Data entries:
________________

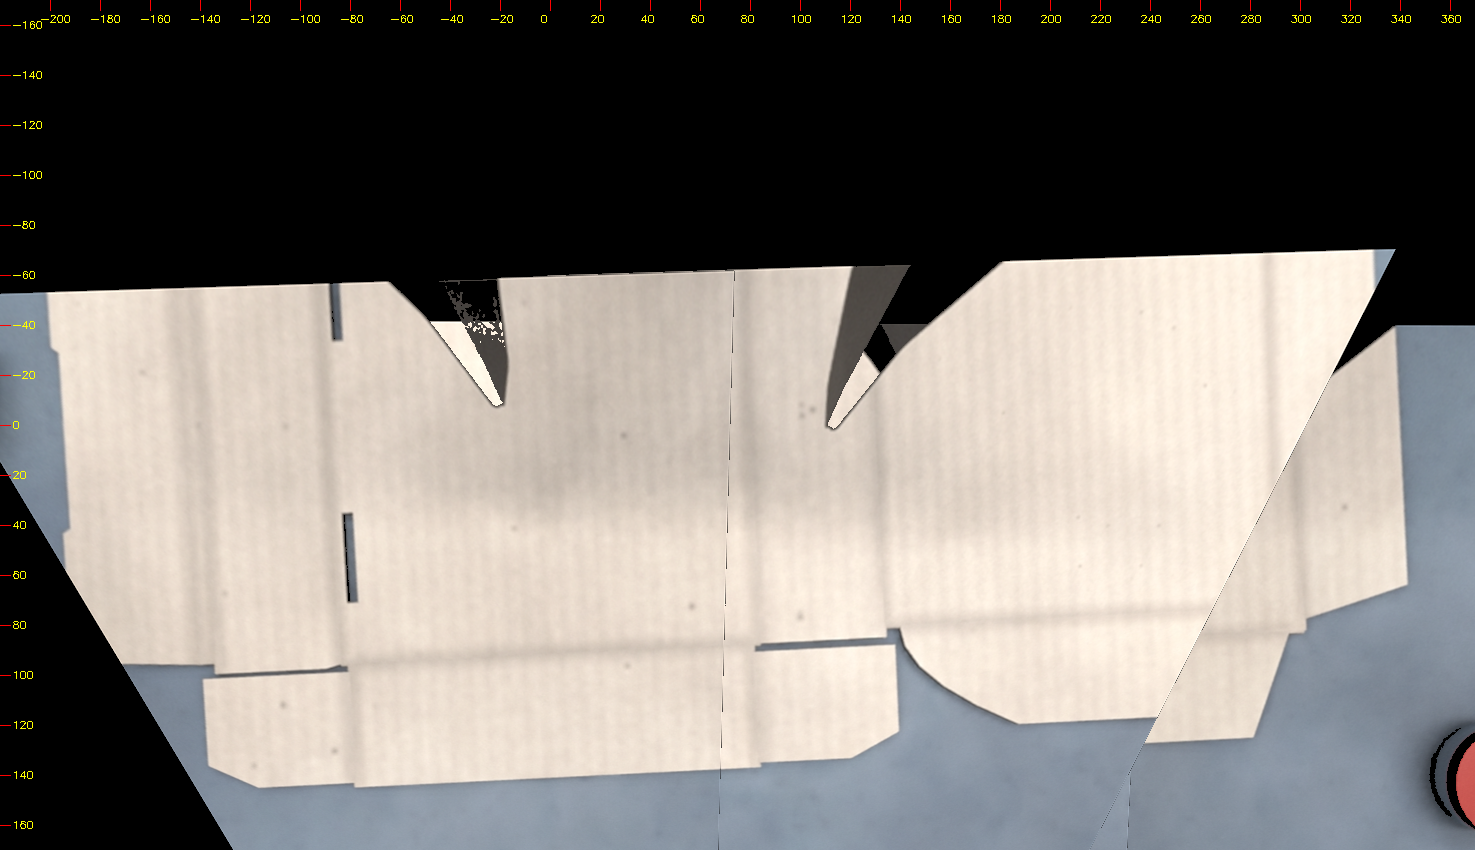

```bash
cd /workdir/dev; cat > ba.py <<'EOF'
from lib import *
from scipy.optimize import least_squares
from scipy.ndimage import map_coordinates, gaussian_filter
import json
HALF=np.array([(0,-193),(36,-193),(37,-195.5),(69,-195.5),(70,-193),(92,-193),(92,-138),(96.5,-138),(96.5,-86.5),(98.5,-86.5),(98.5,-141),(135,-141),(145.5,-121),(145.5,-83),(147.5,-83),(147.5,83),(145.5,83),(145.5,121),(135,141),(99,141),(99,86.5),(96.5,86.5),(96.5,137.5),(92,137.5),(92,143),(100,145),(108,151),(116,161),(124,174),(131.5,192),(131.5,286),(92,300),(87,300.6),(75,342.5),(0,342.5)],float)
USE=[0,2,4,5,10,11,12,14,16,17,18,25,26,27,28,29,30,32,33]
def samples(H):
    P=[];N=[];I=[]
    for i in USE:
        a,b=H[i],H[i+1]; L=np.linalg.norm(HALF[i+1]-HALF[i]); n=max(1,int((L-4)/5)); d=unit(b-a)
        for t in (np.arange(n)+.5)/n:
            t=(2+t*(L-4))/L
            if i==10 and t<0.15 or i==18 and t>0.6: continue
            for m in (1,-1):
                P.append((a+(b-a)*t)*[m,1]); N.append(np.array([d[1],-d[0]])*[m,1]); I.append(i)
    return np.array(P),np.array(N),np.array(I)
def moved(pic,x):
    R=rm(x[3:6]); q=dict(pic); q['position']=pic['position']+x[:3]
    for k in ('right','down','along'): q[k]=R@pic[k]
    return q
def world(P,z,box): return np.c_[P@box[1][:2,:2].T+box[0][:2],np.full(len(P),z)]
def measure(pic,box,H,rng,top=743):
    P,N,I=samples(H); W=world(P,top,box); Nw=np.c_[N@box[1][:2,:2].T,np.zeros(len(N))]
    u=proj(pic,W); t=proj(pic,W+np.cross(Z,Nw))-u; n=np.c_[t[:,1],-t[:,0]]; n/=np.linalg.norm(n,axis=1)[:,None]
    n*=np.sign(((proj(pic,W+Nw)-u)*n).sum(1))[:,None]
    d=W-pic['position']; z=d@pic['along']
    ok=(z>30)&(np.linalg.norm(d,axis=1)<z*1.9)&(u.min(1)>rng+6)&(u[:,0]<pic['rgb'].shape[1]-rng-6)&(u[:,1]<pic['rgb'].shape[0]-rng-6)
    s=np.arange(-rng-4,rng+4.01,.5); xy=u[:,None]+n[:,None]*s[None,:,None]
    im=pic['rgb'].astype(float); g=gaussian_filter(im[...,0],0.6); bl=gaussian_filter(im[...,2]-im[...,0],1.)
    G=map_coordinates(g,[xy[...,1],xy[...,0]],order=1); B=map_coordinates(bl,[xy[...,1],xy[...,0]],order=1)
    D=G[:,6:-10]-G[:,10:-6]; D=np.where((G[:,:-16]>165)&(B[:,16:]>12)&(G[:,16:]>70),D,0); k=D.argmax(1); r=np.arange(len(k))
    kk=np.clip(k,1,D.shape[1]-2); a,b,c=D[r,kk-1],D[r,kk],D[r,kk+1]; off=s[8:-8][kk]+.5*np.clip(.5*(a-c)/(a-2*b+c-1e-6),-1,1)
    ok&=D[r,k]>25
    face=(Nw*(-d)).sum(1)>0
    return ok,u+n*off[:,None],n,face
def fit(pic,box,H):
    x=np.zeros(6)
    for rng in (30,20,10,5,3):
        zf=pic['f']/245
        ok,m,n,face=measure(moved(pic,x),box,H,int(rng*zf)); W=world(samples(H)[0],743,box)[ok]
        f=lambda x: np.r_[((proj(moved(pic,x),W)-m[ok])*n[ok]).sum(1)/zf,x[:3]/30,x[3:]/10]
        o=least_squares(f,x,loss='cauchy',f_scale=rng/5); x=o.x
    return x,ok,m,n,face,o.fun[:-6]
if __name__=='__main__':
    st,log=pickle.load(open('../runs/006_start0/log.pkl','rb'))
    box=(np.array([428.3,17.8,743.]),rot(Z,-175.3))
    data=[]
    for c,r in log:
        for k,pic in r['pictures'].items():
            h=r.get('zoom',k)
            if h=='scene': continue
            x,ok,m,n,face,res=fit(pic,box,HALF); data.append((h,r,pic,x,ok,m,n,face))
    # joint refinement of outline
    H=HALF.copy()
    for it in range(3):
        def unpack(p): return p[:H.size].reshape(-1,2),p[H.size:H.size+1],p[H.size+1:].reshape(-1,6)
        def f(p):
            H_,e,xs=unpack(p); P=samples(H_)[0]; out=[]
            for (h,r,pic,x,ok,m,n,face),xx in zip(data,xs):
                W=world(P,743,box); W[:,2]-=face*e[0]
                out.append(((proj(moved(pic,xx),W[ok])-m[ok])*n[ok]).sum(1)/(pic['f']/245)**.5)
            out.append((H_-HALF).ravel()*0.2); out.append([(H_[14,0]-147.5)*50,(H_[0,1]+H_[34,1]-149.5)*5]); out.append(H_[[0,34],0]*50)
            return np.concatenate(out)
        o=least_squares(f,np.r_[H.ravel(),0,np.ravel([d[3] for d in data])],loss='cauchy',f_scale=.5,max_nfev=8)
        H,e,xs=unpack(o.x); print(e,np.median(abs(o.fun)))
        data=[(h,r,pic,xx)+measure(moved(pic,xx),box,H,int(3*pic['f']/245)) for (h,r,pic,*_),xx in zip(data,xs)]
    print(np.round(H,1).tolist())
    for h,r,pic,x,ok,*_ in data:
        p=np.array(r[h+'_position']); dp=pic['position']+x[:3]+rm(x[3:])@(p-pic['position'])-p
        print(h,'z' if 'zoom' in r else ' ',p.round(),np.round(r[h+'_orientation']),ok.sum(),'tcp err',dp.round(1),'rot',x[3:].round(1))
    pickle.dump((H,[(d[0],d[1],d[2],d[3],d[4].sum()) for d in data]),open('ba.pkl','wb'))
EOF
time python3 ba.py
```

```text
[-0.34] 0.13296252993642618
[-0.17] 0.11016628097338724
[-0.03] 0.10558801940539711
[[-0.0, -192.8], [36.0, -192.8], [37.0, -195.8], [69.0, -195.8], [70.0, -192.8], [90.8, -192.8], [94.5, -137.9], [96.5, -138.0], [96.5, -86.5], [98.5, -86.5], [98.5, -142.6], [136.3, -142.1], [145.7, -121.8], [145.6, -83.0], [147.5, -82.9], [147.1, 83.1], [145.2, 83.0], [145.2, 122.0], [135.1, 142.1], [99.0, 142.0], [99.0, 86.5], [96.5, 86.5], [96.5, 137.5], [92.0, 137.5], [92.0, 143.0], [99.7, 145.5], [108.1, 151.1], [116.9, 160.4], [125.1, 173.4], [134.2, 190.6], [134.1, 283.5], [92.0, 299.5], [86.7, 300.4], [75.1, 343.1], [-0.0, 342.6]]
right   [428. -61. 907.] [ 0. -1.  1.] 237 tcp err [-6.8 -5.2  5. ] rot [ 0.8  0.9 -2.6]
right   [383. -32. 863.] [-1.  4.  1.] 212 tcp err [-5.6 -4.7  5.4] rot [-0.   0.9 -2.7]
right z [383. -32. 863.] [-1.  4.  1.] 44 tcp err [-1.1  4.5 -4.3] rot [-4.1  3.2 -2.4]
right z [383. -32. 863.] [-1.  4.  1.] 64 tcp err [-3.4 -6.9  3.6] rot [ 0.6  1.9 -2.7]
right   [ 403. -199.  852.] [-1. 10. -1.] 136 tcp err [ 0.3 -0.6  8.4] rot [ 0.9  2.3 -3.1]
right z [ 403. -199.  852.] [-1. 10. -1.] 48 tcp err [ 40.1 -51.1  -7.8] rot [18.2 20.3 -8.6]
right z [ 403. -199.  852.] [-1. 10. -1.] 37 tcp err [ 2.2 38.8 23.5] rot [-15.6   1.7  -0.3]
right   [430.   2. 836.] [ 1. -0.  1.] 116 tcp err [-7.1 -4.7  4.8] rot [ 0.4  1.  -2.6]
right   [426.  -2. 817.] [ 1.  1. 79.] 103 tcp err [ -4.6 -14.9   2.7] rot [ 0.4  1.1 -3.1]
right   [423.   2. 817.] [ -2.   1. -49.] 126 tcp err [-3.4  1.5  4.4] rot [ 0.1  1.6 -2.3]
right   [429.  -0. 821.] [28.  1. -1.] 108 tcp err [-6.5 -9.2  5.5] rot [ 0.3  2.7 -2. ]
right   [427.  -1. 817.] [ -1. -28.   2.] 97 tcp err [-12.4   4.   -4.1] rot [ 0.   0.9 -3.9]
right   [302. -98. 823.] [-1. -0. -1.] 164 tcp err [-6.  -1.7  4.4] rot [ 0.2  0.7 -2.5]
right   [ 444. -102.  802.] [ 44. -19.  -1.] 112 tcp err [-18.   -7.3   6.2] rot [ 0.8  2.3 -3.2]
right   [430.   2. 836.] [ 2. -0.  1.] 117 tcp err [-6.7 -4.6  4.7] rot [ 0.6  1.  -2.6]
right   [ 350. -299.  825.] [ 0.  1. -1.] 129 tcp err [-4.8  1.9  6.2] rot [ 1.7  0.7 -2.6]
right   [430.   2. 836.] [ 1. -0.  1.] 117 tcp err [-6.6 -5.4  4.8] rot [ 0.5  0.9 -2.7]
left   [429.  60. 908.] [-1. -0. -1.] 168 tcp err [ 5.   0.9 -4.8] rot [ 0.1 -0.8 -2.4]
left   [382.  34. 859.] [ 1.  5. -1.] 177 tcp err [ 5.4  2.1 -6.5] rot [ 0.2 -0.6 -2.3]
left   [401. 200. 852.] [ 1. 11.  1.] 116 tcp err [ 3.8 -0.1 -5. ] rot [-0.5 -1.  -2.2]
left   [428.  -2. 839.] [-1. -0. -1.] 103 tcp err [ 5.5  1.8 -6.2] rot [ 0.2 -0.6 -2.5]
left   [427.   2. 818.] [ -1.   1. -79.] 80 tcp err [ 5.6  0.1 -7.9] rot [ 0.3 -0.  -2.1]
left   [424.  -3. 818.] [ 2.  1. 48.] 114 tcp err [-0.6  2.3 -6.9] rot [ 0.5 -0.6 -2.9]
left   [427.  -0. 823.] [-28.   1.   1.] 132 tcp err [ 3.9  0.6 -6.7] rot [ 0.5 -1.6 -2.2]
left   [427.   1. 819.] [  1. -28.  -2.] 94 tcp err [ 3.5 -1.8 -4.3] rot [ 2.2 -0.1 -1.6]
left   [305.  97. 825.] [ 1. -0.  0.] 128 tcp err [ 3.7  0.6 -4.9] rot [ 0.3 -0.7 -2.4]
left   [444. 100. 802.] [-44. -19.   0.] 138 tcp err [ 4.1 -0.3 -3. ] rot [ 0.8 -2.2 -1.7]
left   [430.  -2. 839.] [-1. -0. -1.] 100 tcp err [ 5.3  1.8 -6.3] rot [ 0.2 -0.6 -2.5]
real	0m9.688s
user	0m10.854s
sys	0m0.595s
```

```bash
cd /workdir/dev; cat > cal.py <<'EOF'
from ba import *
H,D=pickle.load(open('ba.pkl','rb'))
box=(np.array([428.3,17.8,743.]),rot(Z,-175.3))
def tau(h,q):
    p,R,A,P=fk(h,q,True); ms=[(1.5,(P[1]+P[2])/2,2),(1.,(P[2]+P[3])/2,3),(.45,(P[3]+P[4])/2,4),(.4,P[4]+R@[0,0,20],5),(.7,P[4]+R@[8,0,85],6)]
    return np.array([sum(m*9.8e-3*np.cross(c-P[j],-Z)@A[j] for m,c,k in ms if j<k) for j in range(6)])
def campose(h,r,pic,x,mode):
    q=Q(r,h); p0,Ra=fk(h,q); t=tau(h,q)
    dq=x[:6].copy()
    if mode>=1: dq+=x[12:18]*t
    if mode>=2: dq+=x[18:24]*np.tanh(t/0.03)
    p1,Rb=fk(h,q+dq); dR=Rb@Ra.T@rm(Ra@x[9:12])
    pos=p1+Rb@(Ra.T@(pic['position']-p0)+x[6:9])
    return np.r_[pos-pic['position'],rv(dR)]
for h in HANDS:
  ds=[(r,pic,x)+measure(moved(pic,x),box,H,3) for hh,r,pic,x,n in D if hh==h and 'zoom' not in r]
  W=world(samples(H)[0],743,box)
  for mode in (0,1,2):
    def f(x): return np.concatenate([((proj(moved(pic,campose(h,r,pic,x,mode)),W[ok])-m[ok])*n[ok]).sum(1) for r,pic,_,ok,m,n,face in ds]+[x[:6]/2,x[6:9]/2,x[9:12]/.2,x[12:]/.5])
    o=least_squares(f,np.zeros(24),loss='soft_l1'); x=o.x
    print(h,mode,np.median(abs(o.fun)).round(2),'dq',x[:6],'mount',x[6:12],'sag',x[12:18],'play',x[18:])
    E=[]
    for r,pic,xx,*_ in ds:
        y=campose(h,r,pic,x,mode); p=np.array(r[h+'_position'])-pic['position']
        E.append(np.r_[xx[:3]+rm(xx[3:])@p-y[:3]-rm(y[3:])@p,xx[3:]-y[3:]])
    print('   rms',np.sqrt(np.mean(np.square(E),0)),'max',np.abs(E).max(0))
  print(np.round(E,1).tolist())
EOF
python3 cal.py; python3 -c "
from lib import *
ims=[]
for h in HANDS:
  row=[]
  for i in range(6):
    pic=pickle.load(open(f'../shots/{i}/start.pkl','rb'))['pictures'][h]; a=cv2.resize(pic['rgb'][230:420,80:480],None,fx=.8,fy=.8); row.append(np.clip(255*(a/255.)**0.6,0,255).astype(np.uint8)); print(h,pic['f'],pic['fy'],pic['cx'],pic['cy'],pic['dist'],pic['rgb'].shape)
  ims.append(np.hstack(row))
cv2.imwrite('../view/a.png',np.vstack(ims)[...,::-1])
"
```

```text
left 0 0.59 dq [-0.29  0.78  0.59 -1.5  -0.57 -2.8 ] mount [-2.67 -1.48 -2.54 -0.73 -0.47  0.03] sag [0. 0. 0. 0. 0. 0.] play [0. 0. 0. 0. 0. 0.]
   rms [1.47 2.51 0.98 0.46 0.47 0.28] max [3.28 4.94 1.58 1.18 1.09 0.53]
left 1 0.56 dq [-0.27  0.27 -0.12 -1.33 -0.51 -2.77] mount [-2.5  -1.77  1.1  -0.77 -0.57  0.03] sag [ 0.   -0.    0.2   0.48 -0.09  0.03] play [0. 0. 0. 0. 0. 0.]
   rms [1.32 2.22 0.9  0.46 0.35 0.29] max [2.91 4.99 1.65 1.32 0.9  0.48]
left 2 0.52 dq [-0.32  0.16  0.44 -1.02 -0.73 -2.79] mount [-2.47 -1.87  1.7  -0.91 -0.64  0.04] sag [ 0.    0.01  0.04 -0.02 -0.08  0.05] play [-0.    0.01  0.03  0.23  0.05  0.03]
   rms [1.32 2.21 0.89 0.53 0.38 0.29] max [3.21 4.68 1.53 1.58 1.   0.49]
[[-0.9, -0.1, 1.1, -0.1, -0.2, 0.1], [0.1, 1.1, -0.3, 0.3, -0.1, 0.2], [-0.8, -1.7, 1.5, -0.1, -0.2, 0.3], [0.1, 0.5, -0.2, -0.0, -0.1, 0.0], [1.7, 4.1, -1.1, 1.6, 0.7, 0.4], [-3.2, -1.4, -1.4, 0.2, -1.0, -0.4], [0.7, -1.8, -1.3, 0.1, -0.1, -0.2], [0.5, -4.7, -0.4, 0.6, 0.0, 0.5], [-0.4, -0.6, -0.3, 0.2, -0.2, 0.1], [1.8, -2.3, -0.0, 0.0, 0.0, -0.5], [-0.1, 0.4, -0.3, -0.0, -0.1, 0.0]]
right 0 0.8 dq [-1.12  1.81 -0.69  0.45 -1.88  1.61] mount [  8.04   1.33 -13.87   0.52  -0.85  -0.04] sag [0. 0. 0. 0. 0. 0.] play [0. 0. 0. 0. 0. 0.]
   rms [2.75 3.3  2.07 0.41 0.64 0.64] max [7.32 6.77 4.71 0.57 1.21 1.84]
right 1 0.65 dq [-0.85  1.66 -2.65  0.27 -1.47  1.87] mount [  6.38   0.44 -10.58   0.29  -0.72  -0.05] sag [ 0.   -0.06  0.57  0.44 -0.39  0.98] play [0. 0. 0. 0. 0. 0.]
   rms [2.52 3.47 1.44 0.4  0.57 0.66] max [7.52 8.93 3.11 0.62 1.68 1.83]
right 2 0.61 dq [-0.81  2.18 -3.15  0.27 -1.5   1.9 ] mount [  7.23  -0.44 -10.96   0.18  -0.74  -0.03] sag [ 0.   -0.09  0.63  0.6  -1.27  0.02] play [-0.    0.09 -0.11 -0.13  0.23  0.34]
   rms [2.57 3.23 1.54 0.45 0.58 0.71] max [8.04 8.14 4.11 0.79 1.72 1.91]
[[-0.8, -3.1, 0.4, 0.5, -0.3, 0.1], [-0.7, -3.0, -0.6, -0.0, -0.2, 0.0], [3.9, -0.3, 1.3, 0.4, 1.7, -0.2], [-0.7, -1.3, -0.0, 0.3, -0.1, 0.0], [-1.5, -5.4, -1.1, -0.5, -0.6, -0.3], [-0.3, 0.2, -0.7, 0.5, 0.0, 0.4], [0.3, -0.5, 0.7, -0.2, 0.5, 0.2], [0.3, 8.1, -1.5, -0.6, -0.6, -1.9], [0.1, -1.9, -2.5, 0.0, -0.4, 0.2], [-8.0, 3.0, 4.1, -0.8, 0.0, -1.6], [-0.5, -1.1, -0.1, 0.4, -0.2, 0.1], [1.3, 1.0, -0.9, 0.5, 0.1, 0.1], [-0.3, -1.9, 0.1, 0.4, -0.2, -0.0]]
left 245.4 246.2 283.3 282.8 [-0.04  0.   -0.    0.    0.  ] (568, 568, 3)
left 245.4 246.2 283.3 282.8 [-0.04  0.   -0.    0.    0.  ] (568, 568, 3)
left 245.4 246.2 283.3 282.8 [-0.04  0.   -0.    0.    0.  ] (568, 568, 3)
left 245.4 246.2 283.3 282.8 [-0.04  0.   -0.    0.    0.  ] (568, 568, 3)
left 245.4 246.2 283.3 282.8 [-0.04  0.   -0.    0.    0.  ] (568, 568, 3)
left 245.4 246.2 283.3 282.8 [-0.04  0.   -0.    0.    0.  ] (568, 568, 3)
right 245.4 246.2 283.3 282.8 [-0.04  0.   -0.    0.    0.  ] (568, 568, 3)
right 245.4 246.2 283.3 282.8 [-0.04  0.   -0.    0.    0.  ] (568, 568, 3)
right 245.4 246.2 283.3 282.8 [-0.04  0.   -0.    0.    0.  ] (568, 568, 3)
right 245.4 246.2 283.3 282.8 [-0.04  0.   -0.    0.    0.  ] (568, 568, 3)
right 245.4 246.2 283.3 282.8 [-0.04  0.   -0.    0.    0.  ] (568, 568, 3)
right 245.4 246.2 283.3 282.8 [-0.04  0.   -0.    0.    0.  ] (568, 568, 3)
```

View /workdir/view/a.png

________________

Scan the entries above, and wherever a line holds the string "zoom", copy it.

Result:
            h=r.get('zoom',k)
        print(h,'z' if 'zoom' in r else ' ',p.round(),np.round(r[h+'_orientation']),ok.sum(),'tcp err',dp.round(1),'rot',x[3:].round(1))
  ds=[(r,pic,x)+measure(moved(pic,x),box,H,3) for hh,r,pic,x,n in D if hh==h and 'zoom' not in r]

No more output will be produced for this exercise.